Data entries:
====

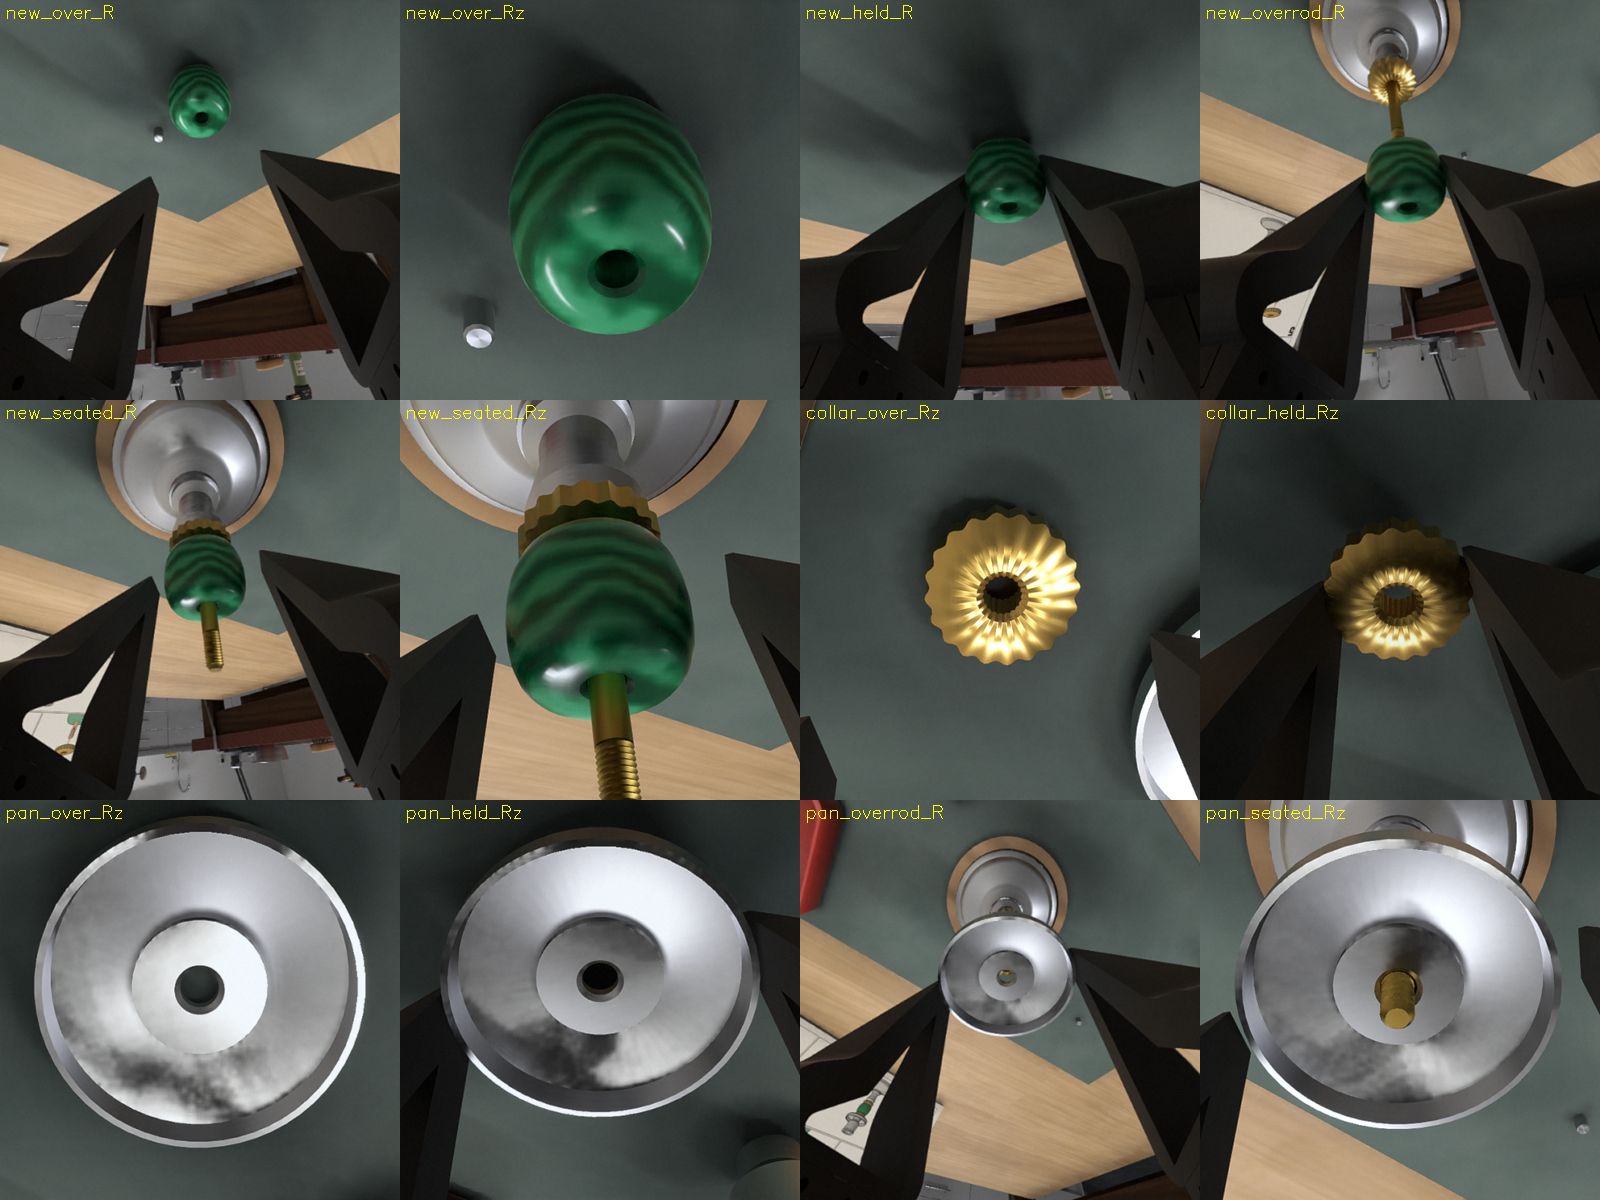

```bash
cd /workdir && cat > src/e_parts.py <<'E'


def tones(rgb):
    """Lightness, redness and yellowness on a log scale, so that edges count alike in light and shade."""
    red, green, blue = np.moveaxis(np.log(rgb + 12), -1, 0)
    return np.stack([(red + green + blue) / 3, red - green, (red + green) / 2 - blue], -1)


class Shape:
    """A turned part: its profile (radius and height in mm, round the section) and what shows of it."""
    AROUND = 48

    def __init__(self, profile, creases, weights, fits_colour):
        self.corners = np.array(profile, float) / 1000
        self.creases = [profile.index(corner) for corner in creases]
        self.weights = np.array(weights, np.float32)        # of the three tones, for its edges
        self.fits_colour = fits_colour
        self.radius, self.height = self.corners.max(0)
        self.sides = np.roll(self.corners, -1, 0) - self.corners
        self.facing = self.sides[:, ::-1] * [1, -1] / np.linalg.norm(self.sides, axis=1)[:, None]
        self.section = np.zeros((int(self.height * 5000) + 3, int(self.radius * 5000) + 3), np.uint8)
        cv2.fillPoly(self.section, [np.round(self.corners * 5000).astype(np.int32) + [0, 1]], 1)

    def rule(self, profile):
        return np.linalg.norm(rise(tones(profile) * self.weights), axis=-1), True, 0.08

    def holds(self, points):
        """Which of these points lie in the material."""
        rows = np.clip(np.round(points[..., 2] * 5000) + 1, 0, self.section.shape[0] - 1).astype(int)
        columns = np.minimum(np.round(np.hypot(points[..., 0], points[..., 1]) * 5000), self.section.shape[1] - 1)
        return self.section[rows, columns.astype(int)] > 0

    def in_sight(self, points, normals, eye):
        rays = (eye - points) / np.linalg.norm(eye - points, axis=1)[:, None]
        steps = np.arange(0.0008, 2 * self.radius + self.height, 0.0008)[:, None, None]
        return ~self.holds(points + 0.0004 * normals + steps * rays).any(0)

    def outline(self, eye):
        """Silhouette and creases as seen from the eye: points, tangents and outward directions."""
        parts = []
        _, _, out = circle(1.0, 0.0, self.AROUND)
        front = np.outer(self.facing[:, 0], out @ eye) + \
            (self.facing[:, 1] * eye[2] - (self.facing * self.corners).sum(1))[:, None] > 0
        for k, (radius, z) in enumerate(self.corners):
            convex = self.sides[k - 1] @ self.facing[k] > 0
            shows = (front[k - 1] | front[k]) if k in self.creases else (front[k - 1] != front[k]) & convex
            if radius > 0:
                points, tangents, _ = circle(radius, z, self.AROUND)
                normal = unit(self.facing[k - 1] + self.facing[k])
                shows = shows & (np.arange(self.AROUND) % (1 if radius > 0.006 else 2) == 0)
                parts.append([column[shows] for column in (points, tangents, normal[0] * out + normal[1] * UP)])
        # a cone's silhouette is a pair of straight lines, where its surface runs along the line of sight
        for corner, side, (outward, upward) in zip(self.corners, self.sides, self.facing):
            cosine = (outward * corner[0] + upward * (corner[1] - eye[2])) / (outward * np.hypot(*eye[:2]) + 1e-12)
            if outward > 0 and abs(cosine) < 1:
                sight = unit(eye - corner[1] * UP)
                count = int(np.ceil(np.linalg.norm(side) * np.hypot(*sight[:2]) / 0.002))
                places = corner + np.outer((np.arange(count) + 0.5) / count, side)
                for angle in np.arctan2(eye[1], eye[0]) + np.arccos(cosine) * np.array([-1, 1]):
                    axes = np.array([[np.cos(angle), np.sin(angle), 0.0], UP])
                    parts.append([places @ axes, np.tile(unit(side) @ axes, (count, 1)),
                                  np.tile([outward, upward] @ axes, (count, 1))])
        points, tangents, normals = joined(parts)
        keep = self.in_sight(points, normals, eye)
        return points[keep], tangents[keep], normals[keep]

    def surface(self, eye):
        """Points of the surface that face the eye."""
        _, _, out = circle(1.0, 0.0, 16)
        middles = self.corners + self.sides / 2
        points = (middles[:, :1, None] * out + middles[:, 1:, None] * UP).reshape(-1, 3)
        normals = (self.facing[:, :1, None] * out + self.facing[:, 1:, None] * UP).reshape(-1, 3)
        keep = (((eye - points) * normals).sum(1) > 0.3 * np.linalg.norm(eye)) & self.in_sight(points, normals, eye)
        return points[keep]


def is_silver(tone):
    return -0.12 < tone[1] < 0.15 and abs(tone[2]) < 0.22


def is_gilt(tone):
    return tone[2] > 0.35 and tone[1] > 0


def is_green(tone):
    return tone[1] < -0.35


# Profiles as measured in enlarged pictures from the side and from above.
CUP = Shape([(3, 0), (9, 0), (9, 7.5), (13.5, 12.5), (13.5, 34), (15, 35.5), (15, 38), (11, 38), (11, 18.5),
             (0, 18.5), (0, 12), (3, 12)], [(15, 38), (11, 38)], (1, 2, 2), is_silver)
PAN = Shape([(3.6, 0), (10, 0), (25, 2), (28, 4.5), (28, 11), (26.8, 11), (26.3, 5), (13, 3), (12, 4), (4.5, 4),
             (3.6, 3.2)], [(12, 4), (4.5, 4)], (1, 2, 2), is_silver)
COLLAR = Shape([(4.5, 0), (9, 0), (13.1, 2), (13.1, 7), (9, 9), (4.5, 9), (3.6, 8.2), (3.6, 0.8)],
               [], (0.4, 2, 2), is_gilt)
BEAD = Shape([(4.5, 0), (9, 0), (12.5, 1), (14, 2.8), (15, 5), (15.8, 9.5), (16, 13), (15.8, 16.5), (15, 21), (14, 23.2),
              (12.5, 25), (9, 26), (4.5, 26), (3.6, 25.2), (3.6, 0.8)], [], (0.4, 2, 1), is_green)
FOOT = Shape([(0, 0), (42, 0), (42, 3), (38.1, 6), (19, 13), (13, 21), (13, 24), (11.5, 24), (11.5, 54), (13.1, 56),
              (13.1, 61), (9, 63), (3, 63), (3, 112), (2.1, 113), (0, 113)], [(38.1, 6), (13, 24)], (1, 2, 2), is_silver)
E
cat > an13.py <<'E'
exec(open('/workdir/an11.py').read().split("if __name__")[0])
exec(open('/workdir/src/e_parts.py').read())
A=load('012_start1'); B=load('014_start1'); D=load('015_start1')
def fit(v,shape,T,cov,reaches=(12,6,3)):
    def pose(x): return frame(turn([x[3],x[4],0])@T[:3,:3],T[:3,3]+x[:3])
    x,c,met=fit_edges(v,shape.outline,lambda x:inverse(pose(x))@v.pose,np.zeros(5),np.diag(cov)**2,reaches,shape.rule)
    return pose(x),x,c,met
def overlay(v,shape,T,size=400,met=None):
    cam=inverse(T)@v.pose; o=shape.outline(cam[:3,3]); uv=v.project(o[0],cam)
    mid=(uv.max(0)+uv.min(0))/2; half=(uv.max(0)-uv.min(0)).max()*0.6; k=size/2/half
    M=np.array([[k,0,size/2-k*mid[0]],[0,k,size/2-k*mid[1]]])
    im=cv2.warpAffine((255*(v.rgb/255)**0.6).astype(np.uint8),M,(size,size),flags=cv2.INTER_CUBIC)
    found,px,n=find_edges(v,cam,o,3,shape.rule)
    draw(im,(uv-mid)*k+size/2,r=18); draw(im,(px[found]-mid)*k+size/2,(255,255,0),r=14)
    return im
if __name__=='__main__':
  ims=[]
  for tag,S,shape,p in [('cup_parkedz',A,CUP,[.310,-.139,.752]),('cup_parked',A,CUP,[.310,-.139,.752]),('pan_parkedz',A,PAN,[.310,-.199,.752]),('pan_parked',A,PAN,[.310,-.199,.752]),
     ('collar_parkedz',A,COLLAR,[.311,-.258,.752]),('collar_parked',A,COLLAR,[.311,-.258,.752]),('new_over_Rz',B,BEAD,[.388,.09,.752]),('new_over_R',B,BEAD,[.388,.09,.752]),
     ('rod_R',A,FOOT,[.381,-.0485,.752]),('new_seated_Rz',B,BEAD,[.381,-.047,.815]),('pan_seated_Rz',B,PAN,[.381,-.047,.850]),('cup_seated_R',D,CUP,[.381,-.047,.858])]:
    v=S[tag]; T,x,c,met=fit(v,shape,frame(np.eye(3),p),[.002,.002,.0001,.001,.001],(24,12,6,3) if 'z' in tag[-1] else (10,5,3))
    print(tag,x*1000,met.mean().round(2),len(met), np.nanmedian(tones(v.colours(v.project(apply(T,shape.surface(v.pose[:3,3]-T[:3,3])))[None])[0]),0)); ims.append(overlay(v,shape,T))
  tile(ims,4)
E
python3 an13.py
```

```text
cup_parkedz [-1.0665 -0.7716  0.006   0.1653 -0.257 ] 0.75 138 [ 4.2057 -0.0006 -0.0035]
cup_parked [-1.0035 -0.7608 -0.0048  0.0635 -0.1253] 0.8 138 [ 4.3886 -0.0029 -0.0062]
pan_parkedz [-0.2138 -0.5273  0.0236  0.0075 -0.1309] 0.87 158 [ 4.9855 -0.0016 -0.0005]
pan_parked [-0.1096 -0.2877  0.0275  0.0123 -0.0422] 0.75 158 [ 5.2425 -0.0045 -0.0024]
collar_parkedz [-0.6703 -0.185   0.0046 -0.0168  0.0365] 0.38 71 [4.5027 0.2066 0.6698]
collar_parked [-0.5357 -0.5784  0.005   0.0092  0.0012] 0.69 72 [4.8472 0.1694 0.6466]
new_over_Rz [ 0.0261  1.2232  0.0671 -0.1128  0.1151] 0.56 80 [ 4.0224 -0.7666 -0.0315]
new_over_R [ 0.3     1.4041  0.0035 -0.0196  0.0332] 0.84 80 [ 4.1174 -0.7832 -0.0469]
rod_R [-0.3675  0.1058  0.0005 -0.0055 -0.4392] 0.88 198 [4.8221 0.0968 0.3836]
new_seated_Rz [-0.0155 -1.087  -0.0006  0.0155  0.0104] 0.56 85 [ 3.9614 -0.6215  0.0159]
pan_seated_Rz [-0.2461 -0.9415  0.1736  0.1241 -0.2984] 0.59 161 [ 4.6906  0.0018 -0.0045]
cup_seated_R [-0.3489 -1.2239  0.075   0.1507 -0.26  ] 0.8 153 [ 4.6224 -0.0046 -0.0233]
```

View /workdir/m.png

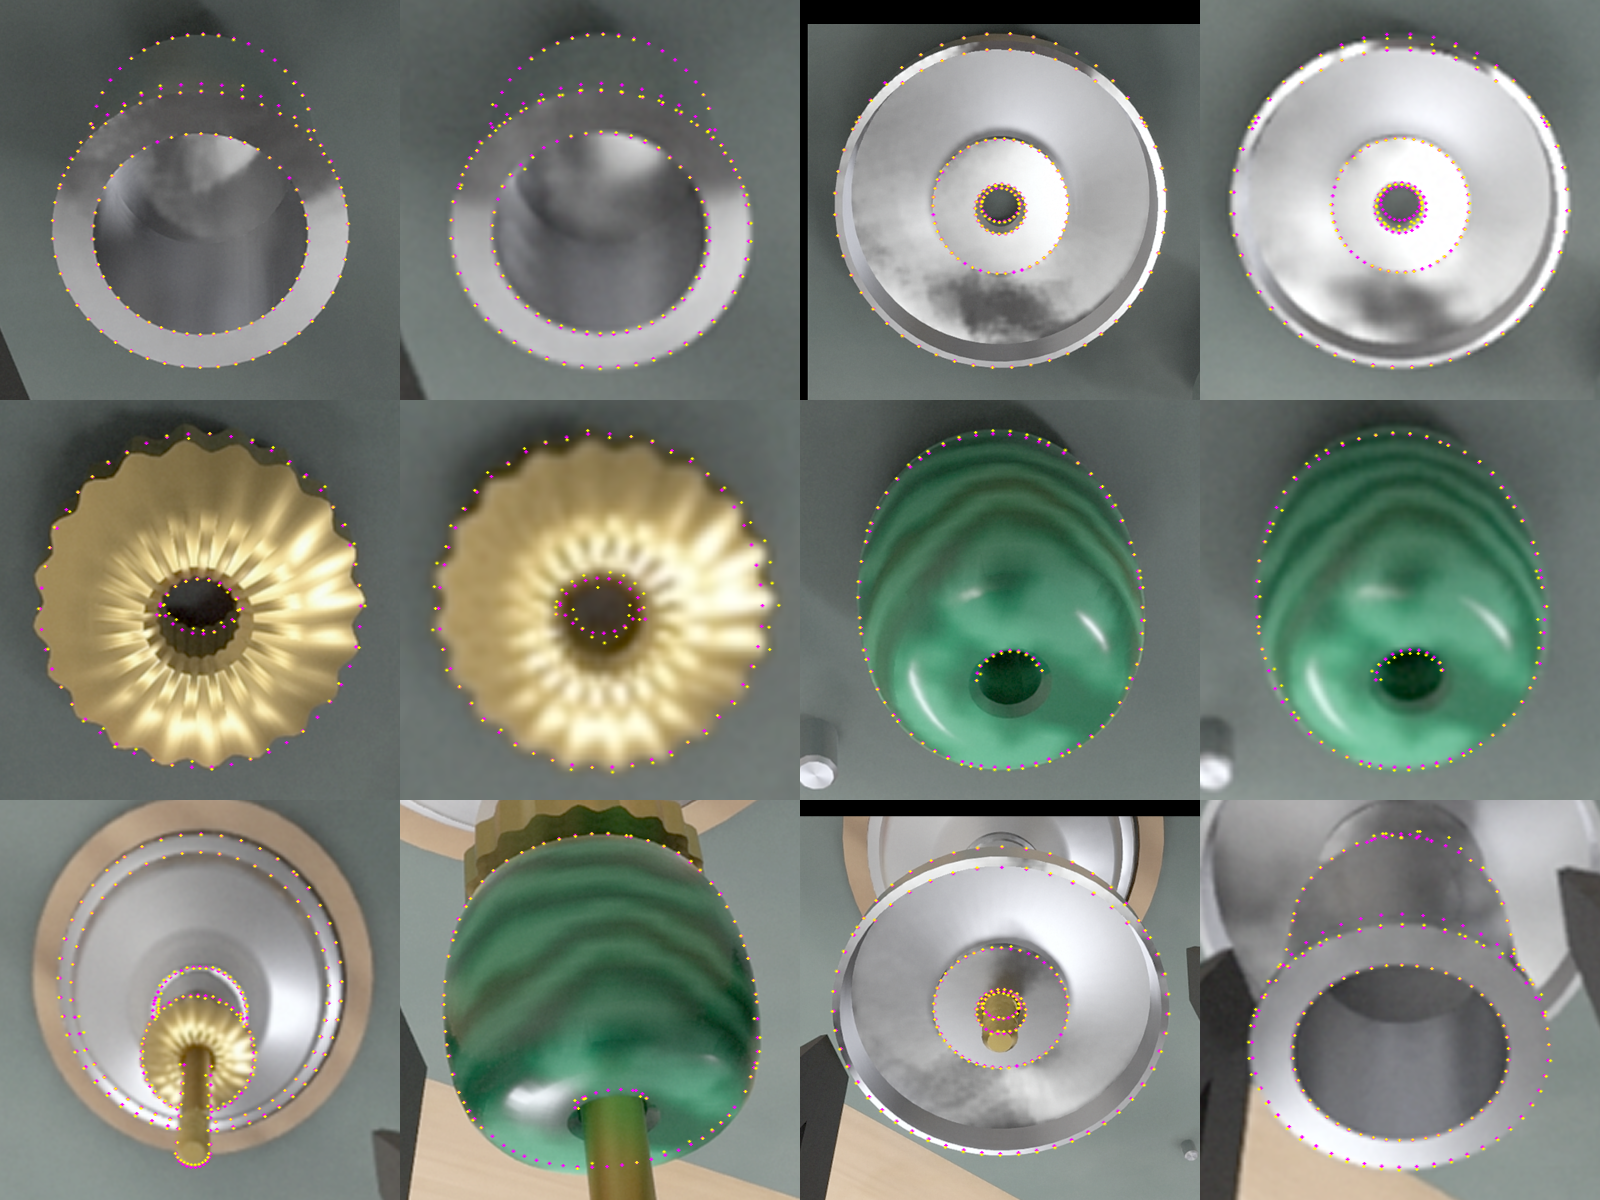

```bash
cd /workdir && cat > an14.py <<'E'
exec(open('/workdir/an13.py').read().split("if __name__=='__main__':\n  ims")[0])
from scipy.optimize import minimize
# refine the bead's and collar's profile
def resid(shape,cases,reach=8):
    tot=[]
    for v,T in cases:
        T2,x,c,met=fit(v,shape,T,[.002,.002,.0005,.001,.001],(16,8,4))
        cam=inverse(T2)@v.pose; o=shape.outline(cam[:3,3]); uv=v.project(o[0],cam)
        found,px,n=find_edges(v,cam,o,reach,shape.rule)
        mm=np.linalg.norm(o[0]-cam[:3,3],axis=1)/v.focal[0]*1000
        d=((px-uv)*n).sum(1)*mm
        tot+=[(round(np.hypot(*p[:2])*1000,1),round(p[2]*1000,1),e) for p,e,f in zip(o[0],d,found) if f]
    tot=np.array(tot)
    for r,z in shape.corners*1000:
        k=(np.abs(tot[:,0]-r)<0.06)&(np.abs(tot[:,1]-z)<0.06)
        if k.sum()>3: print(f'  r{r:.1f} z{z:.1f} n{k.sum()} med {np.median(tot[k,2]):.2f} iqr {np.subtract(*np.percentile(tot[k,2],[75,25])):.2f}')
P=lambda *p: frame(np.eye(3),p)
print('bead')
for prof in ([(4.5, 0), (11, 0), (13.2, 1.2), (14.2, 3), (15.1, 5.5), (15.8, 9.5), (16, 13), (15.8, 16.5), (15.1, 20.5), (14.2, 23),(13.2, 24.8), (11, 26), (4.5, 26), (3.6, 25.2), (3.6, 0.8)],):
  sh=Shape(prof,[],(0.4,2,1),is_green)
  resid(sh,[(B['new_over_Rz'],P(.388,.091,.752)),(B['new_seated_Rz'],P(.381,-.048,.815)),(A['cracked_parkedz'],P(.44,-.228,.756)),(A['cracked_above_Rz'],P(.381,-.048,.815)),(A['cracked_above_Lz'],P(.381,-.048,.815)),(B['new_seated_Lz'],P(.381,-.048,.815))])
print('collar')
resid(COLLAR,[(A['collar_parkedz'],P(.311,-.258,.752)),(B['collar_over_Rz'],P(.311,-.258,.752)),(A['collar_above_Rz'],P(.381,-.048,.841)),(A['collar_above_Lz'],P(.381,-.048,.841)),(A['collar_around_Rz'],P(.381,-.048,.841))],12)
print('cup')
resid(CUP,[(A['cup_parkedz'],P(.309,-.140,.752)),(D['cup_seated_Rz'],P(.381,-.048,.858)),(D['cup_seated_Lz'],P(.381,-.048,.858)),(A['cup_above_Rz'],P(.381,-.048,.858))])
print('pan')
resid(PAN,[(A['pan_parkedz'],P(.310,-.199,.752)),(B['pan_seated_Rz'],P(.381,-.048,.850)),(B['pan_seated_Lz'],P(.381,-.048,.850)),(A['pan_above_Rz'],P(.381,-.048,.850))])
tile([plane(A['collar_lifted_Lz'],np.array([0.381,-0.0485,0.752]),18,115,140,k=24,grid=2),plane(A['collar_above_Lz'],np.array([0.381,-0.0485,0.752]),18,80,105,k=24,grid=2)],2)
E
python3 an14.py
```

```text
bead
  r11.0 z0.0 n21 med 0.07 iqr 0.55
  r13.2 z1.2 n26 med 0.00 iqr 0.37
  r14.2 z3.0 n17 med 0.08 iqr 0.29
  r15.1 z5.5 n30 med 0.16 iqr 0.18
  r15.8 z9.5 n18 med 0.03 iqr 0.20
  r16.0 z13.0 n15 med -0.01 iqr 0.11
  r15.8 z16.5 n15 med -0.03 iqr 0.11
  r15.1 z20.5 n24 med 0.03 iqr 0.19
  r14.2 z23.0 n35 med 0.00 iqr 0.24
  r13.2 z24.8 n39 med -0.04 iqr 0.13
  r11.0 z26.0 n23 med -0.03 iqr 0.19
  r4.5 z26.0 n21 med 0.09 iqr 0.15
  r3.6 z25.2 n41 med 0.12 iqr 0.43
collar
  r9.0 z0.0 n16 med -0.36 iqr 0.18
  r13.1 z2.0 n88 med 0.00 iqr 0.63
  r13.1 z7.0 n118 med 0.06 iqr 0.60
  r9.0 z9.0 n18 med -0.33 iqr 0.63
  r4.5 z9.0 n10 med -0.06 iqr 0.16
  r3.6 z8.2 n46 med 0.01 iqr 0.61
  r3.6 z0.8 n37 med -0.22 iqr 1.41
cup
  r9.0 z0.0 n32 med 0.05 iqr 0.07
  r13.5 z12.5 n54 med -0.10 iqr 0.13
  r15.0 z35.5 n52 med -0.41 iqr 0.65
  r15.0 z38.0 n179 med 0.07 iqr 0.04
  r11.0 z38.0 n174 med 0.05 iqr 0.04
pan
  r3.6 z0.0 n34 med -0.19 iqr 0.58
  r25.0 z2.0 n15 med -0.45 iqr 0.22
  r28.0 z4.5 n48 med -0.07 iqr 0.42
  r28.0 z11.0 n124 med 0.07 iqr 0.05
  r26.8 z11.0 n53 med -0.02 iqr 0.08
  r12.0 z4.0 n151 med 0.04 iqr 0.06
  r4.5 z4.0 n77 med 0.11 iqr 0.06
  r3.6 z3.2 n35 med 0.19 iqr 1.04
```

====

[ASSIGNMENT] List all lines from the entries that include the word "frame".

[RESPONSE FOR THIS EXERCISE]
    def pose(x): return frame(turn([x[3],x[4],0])@T[:3,:3],T[:3,3]+x[:3])
    v=S[tag]; T,x,c,met=fit(v,shape,frame(np.eye(3),p),[.002,.002,.0001,.001,.001],(24,12,6,3) if 'z' in tag[-1] else (10,5,3))
P=lambda *p: frame(np.eye(3),p)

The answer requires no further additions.